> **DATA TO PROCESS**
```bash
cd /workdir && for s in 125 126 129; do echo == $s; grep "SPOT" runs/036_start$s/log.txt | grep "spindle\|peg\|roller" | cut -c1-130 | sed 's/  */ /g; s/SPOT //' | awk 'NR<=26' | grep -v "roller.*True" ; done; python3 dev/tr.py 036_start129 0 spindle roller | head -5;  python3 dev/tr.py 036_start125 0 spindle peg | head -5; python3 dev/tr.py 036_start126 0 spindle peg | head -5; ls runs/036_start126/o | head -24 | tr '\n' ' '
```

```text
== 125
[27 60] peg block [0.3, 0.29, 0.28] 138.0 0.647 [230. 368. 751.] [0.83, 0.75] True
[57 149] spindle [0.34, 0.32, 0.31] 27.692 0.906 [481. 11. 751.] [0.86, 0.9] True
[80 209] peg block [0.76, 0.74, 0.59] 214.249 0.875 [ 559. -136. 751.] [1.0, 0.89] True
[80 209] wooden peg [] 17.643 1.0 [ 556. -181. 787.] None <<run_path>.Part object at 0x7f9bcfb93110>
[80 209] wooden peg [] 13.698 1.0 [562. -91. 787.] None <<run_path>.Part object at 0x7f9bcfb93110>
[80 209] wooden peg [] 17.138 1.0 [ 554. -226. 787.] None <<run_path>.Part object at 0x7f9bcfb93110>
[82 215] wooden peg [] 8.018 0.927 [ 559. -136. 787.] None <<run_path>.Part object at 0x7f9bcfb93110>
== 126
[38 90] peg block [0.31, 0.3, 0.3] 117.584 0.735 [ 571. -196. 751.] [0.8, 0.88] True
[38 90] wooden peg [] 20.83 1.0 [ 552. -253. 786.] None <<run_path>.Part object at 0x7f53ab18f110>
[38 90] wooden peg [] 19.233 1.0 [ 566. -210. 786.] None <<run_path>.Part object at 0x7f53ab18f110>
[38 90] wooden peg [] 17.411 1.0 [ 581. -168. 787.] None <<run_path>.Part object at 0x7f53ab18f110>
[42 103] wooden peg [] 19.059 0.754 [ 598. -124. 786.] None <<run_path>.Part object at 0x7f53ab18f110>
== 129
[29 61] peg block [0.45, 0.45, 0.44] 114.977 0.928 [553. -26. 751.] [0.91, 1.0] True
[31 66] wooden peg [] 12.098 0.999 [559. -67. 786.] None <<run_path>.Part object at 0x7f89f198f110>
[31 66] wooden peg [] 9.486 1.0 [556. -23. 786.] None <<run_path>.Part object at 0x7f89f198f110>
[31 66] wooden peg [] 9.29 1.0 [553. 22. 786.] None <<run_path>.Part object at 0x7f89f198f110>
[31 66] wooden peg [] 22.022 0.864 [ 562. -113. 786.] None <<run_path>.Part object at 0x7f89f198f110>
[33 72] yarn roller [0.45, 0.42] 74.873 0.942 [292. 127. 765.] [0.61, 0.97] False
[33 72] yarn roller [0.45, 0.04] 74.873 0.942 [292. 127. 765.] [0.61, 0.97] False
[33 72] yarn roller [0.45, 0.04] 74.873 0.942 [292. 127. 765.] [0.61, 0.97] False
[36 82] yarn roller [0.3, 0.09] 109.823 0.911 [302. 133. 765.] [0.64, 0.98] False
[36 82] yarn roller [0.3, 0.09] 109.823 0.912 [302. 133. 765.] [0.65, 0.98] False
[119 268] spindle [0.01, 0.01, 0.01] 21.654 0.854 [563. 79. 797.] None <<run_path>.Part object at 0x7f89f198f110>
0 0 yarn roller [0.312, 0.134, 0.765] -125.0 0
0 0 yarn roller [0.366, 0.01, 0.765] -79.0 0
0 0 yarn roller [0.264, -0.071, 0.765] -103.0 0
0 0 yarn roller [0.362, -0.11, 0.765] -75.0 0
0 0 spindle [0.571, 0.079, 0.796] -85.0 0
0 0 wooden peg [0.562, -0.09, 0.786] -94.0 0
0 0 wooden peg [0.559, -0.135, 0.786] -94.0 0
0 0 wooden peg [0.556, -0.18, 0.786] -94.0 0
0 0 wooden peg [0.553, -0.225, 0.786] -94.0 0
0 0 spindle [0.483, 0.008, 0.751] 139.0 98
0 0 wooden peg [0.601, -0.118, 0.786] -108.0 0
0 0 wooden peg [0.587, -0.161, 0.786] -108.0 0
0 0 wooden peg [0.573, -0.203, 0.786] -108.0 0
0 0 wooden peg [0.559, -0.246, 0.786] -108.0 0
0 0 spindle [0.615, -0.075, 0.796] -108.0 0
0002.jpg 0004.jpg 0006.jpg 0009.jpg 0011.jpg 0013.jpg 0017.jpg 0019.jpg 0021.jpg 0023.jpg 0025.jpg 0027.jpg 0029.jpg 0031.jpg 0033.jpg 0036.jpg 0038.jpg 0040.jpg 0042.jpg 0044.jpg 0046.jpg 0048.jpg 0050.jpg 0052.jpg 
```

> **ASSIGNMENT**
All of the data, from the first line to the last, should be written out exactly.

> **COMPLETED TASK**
```bash
cd /workdir && for s in 125 126 129; do echo == $s; grep "SPOT" runs/036_start$s/log.txt | grep "spindle\|peg\|roller" | cut -c1-130 | sed 's/  */ /g; s/SPOT //' | awk 'NR<=26' | grep -v "roller.*True" ; done; python3 dev/tr.py 036_start129 0 spindle roller | head -5;  python3 dev/tr.py 036_start125 0 spindle peg | head -5; python3 dev/tr.py 036_start126 0 spindle peg | head -5; ls runs/036_start126/o | head -24 | tr '\n' ' '
```

```text
== 125
[27 60] peg block [0.3, 0.29, 0.28] 138.0 0.647 [230. 368. 751.] [0.83, 0.75] True
[57 149] spindle [0.34, 0.32, 0.31] 27.692 0.906 [481. 11. 751.] [0.86, 0.9] True
[80 209] peg block [0.76, 0.74, 0.59] 214.249 0.875 [ 559. -136. 751.] [1.0, 0.89] True
[80 209] wooden peg [] 17.643 1.0 [ 556. -181. 787.] None <<run_path>.Part object at 0x7f9bcfb93110>
[80 209] wooden peg [] 13.698 1.0 [562. -91. 787.] None <<run_path>.Part object at 0x7f9bcfb93110>
[80 209] wooden peg [] 17.138 1.0 [ 554. -226. 787.] None <<run_path>.Part object at 0x7f9bcfb93110>
[82 215] wooden peg [] 8.018 0.927 [ 559. -136. 787.] None <<run_path>.Part object at 0x7f9bcfb93110>
== 126
[38 90] peg block [0.31, 0.3, 0.3] 117.584 0.735 [ 571. -196. 751.] [0.8, 0.88] True
[38 90] wooden peg [] 20.83 1.0 [ 552. -253. 786.] None <<run_path>.Part object at 0x7f53ab18f110>
[38 90] wooden peg [] 19.233 1.0 [ 566. -210. 786.] None <<run_path>.Part object at 0x7f53ab18f110>
[38 90] wooden peg [] 17.411 1.0 [ 581. -168. 787.] None <<run_path>.Part object at 0x7f53ab18f110>
[42 103] wooden peg [] 19.059 0.754 [ 598. -124. 786.] None <<run_path>.Part object at 0x7f53ab18f110>
== 129
[29 61] peg block [0.45, 0.45, 0.44] 114.977 0.928 [553. -26. 751.] [0.91, 1.0] True
[31 66] wooden peg [] 12.098 0.999 [559. -67. 786.] None <<run_path>.Part object at 0x7f89f198f110>
[31 66] wooden peg [] 9.486 1.0 [556. -23. 786.] None <<run_path>.Part object at 0x7f89f198f110>
[31 66] wooden peg [] 9.29 1.0 [553. 22. 786.] None <<run_path>.Part object at 0x7f89f198f110>
[31 66] wooden peg [] 22.022 0.864 [ 562. -113. 786.] None <<run_path>.Part object at 0x7f89f198f110>
[33 72] yarn roller [0.45, 0.42] 74.873 0.942 [292. 127. 765.] [0.61, 0.97] False
[33 72] yarn roller [0.45, 0.04] 74.873 0.942 [292. 127. 765.] [0.61, 0.97] False
[33 72] yarn roller [0.45, 0.04] 74.873 0.942 [292. 127. 765.] [0.61, 0.97] False
[36 82] yarn roller [0.3, 0.09] 109.823 0.911 [302. 133. 765.] [0.64, 0.98] False
[36 82] yarn roller [0.3, 0.09] 109.823 0.912 [302. 133. 765.] [0.65, 0.98] False
[119 268] spindle [0.01, 0.01, 0.01] 21.654 0.854 [563. 79. 797.] None <<run_path>.Part object at 0x7f89f198f110>
0 0 yarn roller [0.312, 0.134, 0.765] -125.0 0
0 0 yarn roller [0.366, 0.01, 0.765] -79.0 0
0 0 yarn roller [0.264, -0.071, 0.765] -103.0 0
0 0 yarn roller [0.362, -0.11, 0.765] -75.0 0
0 0 spindle [0.571, 0.079, 0.796] -85.0 0
0 0 wooden peg [0.562, -0.09, 0.786] -94.0 0
0 0 wooden peg [0.559, -0.135, 0.786] -94.0 0
0 0 wooden peg [0.556, -0.18, 0.786] -94.0 0
0 0 wooden peg [0.553, -0.225, 0.786] -94.0 0
0 0 spindle [0.483, 0.008, 0.751] 139.0 98
0 0 wooden peg [0.601, -0.118, 0.786] -108.0 0
0 0 wooden peg [0.587, -0.161, 0.786] -108.0 0
0 0 wooden peg [0.573, -0.203, 0.786] -108.0 0
0 0 wooden peg [0.559, -0.246, 0.786] -108.0 0
0 0 spindle [0.615, -0.075, 0.796] -108.0 0
0002.jpg 0004.jpg 0006.jpg 0009.jpg 0011.jpg 0013.jpg 0017.jpg 0019.jpg 0021.jpg 0023.jpg 0025.jpg 0027.jpg 0029.jpg 0031.jpg 0033.jpg 0036.jpg 0038.jpg 0040.jpg 0042.jpg 0044.jpg 0046.jpg 0048.jpg 0050.jpg 0052.jpg 
```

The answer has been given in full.